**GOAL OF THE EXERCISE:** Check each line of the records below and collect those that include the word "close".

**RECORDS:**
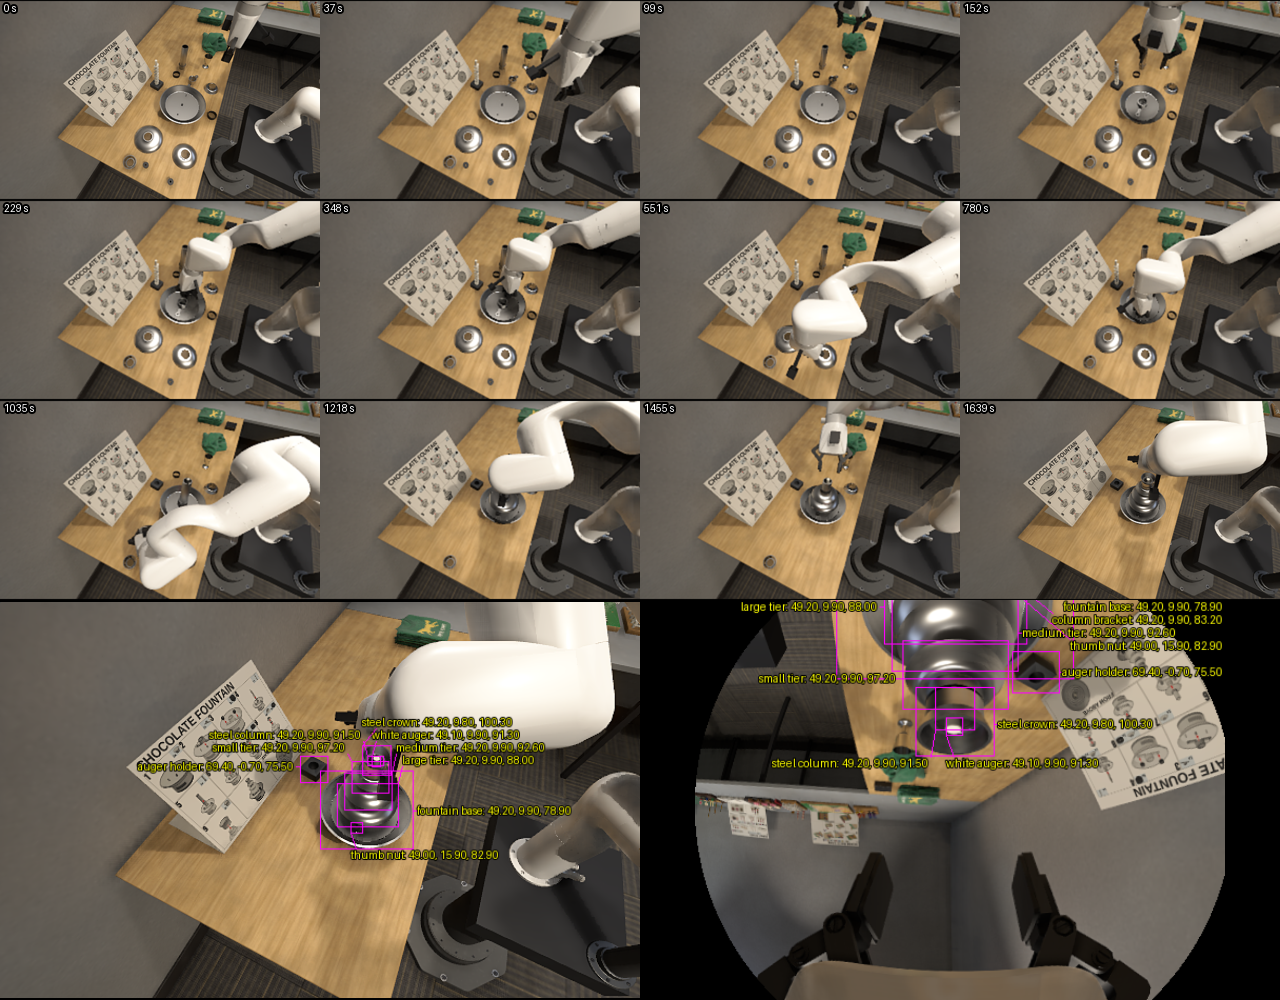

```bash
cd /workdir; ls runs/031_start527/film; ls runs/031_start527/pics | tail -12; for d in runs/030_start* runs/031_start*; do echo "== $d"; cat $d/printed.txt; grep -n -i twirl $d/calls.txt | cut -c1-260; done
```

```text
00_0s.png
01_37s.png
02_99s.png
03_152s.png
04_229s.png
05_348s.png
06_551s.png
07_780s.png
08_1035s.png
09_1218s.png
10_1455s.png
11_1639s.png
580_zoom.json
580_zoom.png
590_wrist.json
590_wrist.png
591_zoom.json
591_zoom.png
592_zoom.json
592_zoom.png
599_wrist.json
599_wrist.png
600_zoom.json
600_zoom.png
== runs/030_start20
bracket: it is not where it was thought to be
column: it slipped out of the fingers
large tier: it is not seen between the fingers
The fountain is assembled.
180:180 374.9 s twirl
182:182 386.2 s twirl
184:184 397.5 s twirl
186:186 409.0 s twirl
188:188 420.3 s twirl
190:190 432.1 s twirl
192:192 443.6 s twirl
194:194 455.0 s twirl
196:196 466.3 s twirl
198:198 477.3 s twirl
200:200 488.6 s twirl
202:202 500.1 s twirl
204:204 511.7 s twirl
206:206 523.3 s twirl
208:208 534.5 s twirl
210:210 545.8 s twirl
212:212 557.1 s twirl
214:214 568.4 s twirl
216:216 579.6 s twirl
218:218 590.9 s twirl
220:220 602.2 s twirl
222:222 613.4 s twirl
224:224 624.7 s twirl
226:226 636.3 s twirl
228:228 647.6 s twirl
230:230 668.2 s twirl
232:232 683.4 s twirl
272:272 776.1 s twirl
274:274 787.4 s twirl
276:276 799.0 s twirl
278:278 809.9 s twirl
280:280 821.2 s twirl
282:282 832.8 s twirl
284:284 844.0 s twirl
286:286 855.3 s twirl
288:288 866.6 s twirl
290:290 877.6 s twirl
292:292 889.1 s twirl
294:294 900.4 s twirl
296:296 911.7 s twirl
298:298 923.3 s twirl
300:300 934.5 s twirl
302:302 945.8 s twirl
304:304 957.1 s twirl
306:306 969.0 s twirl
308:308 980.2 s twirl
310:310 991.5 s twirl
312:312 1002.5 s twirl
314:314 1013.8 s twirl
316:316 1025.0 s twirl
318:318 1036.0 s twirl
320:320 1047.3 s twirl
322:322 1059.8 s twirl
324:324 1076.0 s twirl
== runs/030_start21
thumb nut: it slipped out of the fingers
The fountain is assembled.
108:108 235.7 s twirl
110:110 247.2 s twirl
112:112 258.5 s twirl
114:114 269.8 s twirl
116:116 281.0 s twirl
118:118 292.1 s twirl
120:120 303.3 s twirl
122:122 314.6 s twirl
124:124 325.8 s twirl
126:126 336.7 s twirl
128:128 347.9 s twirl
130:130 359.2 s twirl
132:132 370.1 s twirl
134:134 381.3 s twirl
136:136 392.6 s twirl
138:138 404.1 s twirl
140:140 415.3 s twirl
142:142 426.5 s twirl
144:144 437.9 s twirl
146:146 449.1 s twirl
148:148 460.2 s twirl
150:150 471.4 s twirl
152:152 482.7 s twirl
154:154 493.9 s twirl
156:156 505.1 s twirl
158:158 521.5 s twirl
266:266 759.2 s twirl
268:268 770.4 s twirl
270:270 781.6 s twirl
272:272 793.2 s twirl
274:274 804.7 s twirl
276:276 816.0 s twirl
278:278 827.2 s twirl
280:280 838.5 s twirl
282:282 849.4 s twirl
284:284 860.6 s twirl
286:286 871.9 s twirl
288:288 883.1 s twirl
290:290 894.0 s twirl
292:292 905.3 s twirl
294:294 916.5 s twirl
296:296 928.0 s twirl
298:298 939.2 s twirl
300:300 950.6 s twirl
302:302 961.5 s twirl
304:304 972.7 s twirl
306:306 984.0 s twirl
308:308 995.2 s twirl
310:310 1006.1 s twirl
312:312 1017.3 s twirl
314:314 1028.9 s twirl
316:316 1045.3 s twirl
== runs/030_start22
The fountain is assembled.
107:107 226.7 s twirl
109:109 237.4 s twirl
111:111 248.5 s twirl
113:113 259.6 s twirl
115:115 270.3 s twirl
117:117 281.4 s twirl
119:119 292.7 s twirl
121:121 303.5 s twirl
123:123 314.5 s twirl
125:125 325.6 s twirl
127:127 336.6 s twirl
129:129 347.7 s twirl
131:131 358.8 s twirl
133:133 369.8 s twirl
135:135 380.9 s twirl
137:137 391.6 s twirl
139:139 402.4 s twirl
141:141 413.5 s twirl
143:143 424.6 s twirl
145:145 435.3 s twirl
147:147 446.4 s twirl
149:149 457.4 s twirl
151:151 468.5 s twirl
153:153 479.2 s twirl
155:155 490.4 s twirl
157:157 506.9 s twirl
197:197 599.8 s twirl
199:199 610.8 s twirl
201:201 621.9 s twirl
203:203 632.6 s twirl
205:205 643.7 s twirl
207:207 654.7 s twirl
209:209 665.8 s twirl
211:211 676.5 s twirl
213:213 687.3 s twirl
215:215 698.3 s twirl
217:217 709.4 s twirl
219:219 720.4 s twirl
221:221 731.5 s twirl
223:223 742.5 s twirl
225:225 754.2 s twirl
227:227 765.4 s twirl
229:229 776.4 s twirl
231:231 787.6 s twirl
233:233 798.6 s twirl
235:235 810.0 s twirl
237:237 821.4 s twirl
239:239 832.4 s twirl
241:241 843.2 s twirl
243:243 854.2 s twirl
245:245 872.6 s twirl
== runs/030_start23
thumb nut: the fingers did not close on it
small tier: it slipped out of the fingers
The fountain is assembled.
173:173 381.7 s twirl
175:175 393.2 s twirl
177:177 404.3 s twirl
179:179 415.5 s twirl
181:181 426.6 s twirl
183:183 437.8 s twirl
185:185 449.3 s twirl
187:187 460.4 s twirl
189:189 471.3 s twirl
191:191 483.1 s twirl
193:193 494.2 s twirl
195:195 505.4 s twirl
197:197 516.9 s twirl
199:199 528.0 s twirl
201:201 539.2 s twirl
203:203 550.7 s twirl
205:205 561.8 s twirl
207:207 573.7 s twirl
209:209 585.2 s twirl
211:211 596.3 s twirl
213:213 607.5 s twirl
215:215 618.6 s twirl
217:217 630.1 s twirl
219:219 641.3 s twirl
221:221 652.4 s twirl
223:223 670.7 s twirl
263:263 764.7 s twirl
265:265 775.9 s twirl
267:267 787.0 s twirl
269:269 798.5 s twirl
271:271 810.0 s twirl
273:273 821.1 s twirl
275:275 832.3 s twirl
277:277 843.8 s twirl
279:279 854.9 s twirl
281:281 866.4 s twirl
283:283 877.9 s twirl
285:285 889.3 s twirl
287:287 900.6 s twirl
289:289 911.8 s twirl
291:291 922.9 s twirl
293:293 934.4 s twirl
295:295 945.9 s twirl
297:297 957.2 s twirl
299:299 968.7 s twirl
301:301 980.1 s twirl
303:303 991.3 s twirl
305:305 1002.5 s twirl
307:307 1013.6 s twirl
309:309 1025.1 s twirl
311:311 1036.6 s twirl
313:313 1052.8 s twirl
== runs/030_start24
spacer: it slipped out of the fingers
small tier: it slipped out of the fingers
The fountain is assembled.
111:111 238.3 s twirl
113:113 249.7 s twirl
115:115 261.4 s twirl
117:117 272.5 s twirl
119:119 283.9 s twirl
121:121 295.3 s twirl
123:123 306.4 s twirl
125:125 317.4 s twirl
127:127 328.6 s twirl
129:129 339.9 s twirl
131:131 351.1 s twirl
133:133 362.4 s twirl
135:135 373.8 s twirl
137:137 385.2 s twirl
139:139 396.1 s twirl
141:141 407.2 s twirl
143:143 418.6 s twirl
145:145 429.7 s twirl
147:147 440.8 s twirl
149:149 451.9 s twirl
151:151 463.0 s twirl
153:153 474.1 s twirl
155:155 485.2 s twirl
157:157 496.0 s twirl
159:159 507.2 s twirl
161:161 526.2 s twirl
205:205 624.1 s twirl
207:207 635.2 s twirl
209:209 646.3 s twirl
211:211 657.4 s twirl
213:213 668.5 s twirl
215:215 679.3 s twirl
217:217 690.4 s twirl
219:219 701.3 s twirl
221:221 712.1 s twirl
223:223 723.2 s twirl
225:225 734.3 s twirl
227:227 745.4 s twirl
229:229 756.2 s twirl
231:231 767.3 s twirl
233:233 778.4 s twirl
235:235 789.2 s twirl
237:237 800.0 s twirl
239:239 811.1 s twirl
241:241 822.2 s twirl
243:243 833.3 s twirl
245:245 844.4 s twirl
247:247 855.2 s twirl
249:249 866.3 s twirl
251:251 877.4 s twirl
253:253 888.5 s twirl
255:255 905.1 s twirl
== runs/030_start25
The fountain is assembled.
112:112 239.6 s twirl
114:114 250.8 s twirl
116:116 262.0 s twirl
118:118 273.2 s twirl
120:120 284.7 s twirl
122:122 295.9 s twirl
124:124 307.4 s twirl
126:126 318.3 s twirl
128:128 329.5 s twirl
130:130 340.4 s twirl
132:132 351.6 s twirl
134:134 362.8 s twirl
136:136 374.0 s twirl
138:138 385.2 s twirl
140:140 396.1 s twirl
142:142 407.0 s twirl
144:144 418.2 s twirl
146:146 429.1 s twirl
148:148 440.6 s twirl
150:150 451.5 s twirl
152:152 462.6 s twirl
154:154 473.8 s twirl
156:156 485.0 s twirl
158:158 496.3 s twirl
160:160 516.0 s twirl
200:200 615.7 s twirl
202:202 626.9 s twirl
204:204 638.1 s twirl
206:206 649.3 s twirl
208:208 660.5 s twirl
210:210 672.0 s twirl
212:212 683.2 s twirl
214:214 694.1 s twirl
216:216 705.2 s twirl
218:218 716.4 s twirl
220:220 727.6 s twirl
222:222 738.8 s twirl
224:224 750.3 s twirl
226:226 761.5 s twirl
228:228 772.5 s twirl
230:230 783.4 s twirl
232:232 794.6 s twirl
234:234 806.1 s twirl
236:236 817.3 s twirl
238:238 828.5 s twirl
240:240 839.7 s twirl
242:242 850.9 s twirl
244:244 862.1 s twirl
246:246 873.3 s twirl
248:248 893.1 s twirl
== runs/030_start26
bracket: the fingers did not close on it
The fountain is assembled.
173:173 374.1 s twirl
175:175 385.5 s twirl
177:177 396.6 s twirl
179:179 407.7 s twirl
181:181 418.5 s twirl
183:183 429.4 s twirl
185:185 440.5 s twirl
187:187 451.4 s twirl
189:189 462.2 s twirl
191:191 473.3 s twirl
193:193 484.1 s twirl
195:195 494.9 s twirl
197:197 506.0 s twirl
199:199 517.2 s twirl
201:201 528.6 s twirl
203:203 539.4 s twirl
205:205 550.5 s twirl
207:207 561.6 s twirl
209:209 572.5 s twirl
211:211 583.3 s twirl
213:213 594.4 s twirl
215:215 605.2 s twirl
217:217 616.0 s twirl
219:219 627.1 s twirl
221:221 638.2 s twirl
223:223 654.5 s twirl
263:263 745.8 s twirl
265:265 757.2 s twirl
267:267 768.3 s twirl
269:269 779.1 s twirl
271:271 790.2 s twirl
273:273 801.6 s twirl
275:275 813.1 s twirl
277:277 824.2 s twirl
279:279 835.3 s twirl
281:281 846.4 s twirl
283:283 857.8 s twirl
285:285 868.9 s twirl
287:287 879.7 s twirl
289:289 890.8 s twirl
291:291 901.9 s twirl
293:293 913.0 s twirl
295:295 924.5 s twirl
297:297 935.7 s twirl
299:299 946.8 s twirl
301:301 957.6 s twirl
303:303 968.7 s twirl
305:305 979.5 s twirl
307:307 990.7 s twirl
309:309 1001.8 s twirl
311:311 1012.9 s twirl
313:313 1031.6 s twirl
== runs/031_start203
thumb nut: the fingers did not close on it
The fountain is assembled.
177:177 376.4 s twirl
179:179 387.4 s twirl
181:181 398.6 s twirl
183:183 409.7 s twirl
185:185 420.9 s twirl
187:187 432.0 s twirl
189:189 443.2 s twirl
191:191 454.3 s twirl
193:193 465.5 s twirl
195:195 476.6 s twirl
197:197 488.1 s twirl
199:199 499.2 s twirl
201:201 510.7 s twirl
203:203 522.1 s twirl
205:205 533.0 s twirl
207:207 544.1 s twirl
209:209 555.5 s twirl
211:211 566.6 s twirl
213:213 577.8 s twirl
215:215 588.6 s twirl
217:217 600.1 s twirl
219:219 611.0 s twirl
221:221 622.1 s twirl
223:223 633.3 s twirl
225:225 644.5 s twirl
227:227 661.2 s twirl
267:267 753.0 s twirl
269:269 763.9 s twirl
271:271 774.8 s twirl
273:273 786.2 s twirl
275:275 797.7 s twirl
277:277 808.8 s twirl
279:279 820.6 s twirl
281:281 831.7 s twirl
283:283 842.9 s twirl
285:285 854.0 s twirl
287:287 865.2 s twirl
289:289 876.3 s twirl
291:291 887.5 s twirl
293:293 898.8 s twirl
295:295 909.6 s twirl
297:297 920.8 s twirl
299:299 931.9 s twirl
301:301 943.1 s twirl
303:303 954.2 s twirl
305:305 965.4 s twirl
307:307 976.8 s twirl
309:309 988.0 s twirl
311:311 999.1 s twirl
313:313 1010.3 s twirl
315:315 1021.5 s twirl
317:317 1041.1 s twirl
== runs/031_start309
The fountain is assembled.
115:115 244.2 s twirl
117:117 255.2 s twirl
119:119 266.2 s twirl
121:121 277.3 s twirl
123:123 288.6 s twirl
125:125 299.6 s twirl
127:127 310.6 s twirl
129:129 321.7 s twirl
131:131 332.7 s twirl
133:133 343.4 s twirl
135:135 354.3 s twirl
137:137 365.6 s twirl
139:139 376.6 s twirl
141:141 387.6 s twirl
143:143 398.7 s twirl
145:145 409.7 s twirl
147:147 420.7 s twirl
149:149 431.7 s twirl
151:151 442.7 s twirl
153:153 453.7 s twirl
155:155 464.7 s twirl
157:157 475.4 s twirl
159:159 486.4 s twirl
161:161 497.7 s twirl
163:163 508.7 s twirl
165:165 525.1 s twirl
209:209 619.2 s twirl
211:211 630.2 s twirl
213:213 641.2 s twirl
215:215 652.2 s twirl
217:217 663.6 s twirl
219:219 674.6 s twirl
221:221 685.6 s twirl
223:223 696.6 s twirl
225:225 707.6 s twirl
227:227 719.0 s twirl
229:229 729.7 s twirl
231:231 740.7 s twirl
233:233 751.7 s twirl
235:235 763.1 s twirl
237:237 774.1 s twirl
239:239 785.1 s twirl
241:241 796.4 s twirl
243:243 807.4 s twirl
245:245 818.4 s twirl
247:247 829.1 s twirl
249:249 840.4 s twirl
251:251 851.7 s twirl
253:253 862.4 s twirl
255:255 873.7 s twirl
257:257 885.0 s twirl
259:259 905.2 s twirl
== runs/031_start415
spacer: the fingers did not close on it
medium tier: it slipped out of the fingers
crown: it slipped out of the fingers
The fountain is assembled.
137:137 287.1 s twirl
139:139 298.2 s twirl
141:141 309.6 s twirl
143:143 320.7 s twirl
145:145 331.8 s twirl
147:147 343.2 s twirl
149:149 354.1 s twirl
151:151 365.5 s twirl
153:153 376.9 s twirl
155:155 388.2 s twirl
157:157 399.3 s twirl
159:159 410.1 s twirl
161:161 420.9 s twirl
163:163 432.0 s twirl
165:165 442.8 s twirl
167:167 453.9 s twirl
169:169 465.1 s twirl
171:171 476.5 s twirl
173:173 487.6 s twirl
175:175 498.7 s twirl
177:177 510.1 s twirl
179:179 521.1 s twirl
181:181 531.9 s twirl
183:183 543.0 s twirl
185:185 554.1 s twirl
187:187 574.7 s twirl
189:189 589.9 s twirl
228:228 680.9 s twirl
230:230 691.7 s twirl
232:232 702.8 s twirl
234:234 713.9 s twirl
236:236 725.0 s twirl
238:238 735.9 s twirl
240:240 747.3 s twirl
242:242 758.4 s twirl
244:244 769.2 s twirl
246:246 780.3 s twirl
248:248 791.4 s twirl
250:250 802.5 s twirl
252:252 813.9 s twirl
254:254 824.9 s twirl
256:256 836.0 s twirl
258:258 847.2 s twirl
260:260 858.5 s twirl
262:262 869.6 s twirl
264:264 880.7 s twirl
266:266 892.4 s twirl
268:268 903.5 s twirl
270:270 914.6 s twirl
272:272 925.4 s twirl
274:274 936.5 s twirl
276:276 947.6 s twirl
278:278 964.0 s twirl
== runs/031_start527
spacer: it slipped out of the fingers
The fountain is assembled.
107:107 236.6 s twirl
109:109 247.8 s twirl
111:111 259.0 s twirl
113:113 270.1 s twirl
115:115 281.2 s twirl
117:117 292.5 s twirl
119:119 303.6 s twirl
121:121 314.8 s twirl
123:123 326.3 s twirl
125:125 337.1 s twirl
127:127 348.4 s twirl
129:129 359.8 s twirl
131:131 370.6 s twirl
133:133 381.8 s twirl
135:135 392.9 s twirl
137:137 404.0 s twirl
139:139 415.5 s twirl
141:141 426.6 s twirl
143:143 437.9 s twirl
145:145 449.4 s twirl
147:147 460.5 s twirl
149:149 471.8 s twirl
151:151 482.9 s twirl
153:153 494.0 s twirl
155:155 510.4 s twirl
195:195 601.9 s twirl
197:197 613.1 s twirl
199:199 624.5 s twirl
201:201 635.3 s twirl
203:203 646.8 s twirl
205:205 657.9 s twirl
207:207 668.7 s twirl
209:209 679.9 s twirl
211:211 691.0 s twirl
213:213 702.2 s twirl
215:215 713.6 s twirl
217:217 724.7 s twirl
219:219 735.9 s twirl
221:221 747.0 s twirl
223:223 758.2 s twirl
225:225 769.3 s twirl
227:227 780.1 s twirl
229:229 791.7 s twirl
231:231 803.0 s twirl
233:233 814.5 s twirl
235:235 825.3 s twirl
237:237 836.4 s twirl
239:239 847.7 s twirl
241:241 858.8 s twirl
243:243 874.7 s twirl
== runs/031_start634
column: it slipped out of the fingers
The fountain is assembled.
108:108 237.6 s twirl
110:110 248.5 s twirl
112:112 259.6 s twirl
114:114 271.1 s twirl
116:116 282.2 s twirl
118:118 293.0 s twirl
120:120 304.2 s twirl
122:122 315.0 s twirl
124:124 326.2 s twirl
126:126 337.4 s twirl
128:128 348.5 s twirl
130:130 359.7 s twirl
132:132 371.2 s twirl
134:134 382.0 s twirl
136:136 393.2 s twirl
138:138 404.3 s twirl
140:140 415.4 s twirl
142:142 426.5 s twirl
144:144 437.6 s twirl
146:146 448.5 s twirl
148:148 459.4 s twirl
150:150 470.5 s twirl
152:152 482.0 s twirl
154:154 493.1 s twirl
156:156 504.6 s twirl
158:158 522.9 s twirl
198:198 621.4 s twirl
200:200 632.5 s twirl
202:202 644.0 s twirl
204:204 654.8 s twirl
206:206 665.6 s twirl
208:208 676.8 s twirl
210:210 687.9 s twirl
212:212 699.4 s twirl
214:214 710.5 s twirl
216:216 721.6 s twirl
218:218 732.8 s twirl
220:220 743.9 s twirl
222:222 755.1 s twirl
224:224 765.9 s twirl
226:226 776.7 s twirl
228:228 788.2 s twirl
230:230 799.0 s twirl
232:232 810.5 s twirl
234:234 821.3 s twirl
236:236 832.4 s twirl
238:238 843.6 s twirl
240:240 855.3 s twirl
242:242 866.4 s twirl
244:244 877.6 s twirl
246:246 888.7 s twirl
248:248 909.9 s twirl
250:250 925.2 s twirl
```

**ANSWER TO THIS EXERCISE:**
thumb nut: the fingers did not close on it
bracket: the fingers did not close on it
thumb nut: the fingers did not close on it
spacer: the fingers did not close on it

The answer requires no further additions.